La mujer la miró pensativa.

– ¿En su lugar y con sus años? Lo mismo que usted. Intentaría encontrar a Simon.

– Entonces ayúdeme. Dígame cómo hacerlo.

– Lo que le diga podría matarlo.

– Tendré cuidado.

La mujer observó el rostro de Sarah, calculando sin duda sus posibilidades.

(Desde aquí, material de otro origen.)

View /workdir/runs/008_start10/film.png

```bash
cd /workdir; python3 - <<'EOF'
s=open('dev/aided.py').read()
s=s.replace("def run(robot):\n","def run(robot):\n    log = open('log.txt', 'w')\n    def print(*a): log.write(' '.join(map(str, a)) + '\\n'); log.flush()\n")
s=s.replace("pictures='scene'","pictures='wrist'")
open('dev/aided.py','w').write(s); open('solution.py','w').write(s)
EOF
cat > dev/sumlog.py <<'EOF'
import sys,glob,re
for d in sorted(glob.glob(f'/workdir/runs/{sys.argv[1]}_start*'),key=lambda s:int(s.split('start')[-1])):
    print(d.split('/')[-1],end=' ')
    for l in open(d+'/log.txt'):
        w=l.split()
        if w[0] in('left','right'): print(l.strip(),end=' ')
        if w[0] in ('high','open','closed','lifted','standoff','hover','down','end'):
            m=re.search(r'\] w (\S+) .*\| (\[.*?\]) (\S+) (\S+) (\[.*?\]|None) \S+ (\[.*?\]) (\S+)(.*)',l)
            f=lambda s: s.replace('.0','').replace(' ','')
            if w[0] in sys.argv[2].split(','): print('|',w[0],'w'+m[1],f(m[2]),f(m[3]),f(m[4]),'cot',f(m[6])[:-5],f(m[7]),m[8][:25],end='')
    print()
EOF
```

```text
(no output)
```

– Hay un club en Amsterdam… Casa Morro. En la calle Oude Zijds Voorburgwal. La propietaria es una mujer llamada Corrie. Era amiga del Mossad y de todos nosotros. Si Simon está en Amsterdam, ella sabrá encontrarlo.

– ¿Y si no sabe?

– Entonces no sabe nadie.

La puerta del Citroen ya estaba abierta. Subieron y el conductor salió hacia el Kudamm.

– Cuando vea Casa Morro no se escandalice -dijo la mujer.

– ¿Por qué?

La otra rio con suavidad.

– Ya lo verá -se inclinó y habló al conductor en alemán.

– Podemos dejarla cerca de su pensión. ¿Es lo que quiere?

Sarah asintió. Necesitaría dinero para llegar a Amsterdam y Nick lo llevaba casi todo. Cuando estuviera dormido esa noche, le quitaría una parte de la cartera y se marcharía de Berlín. Por la mañana estaría ya muy lejos.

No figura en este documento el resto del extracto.